Travail sur les pistes
Avant de mixer, écoutez chaque piste isolément, recherchez les bruits indésirables et supprimez-les. Ces imperfections à peine audibles peuvent sembler négligeables. Pourtant, multipliées par la vingtaine de pistes de l’arrangement, elles peuvent engendrer un son global assez confus.
Si vous ne souhaitez pas vous perdre dans les méandres de l’édition audio, vous pouvez vous contenter d’effacer les parties à supprimer. Les logiciels de MAO possèdent des options d’édition plus ou moins sophistiquées pour régler ces problèmes. Par exemple, ils permettent tous de couper et de coller des segments audio. Si votre outil logiciel ne possède pas de plugin de réduction de bruit performant, vous devrez ouvrir la piste dans un éditeur audionumérique, appliquer le traitement approprié puis réimporter la piste dans le séquenceur.

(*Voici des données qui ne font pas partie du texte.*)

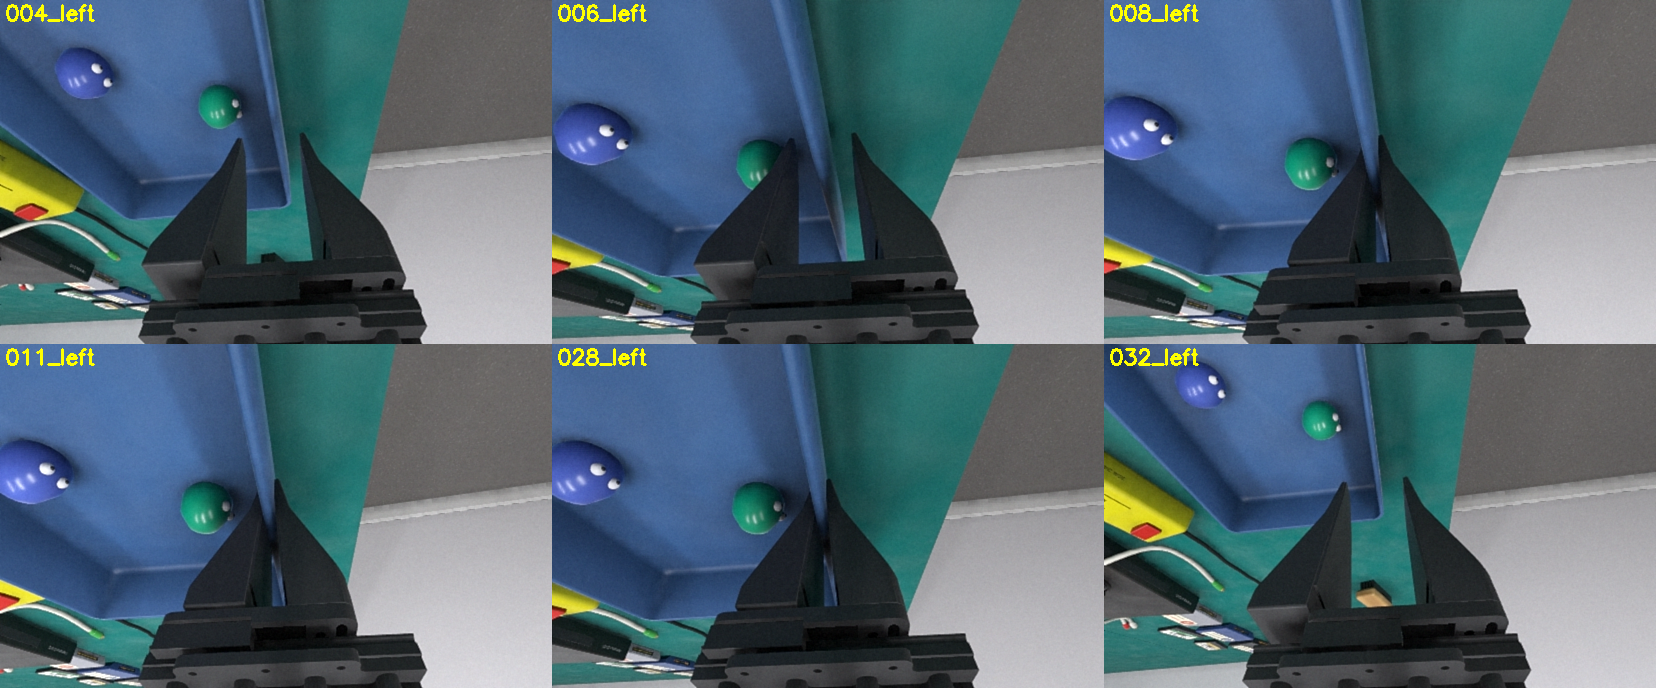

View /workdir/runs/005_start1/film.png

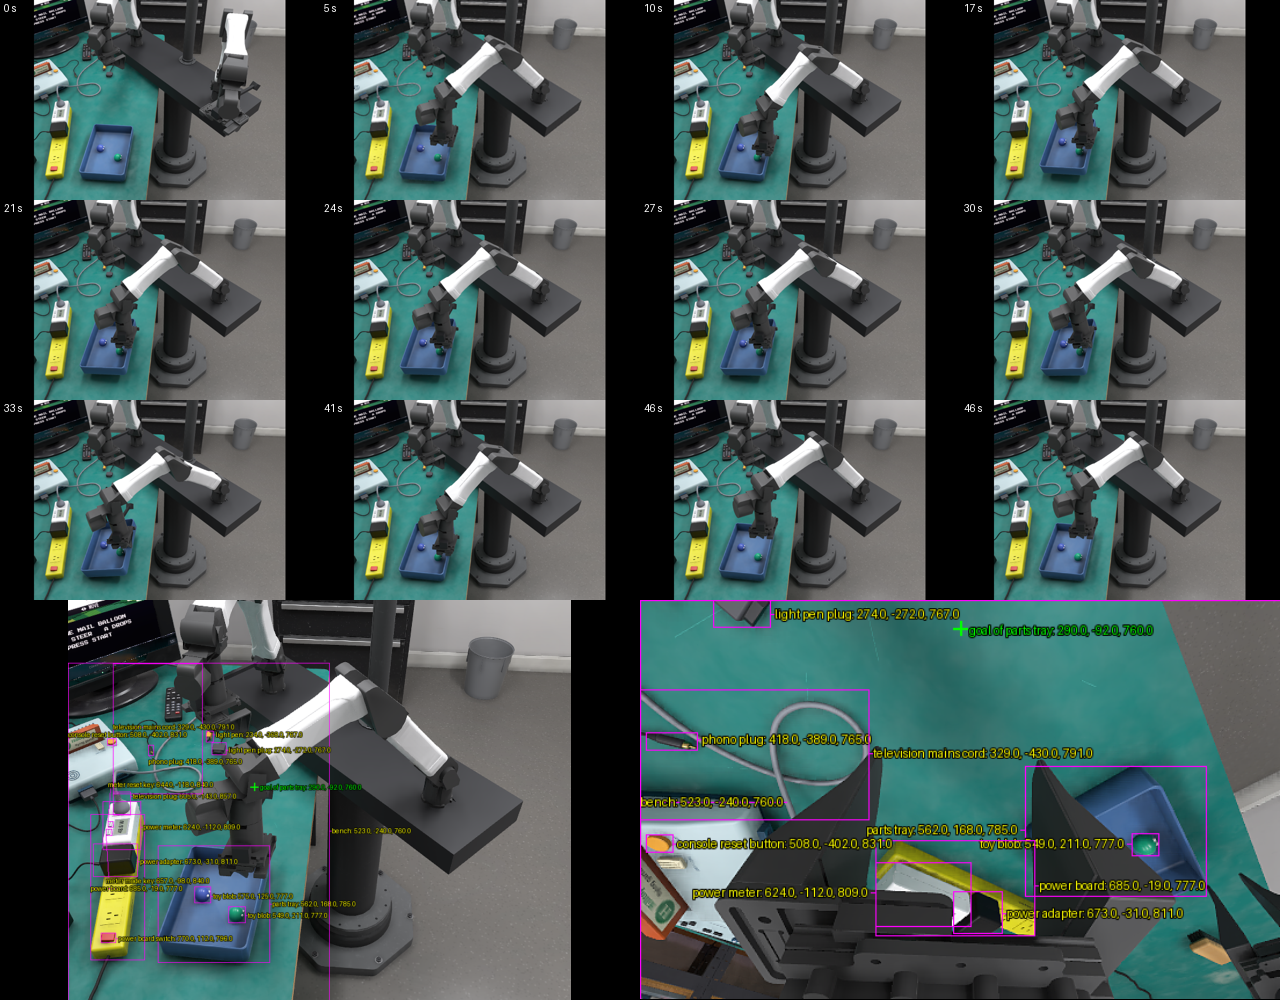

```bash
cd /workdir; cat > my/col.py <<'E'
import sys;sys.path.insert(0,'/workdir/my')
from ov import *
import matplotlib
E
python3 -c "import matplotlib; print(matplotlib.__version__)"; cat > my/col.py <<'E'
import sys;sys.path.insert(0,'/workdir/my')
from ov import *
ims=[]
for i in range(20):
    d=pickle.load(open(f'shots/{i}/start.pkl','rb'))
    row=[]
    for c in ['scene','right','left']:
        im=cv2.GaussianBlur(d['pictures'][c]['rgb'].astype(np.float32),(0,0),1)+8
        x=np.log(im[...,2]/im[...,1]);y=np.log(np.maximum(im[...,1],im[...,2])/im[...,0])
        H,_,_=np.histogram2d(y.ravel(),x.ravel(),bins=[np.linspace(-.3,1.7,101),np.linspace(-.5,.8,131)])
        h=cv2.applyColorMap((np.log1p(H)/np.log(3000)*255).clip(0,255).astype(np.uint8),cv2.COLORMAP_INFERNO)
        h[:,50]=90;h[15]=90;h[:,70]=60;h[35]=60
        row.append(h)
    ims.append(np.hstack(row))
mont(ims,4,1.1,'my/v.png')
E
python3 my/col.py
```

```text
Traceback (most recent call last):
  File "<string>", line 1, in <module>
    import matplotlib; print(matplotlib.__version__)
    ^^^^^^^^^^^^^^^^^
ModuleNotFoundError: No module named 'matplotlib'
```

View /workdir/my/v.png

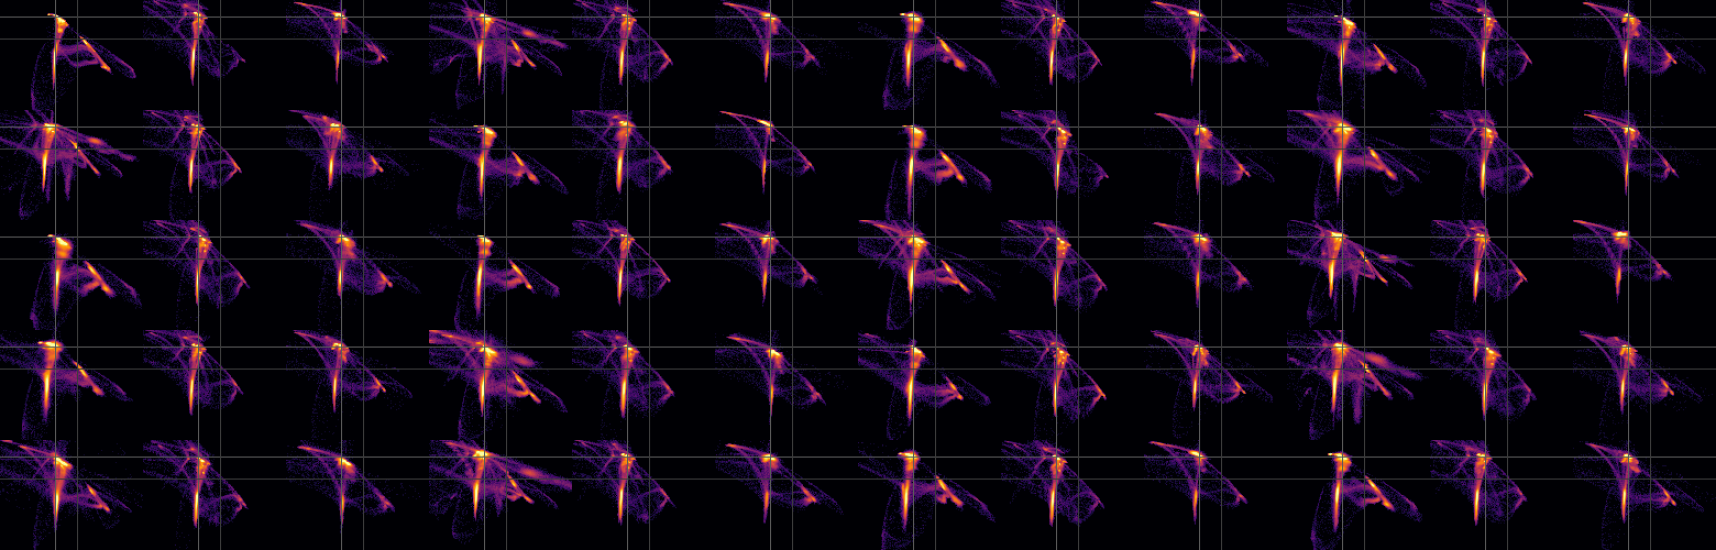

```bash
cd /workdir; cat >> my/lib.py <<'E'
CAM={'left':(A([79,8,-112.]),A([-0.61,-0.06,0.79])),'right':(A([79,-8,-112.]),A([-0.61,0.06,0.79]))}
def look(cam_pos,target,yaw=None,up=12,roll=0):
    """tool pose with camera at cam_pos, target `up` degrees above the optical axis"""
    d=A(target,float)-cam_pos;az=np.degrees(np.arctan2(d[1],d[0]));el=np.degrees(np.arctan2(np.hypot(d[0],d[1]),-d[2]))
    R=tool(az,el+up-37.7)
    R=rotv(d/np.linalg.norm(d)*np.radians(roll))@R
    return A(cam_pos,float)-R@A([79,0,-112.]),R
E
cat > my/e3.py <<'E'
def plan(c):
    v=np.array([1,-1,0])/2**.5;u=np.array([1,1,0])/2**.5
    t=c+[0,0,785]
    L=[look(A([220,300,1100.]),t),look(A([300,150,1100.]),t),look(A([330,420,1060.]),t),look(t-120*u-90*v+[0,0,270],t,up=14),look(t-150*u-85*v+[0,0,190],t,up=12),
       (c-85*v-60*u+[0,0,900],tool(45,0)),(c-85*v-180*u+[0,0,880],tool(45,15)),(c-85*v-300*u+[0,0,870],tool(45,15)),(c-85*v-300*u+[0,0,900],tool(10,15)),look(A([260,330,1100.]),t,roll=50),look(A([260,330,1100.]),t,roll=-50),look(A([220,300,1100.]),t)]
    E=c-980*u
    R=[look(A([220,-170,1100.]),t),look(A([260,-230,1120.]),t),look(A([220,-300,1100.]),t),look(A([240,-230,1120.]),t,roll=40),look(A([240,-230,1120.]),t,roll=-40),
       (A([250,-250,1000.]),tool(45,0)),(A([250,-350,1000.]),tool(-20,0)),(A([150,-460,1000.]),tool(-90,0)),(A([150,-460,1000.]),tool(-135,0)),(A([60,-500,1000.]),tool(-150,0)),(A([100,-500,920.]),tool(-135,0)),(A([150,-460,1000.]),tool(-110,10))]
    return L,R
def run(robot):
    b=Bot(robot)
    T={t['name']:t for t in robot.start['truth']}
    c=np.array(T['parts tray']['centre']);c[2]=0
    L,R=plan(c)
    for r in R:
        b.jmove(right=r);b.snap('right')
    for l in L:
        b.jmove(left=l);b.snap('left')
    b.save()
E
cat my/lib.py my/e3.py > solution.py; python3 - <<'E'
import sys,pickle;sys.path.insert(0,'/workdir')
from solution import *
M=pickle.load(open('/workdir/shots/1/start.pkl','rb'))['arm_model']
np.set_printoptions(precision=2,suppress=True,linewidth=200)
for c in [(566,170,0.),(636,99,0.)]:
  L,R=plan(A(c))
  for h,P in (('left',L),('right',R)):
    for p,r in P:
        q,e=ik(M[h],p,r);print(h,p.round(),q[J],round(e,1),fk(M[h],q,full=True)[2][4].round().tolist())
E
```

Notez que certains programmes d’enregistrement peuvent travailler de concert avec un éditeur audio donné. Dans ce cas, il suffira certainement de double-cliquer sur la piste pour pouvoir l’éditer directement.
Égalisation
Le spectre audio n’est pas un espace infini. Vous devez faire en sorte que chaque son trouve une place appropriée sans devoir lutter contre d’autres instruments. Confiez ce travail aux égaliseurs. Par exemple, si un instrument rythmique interfère avec un instrument mélodique, réduisez la réponse en fréquence de l’instrument rythmique dans la partie du spectre audio qui recoupe celle de l’instrument mélodique.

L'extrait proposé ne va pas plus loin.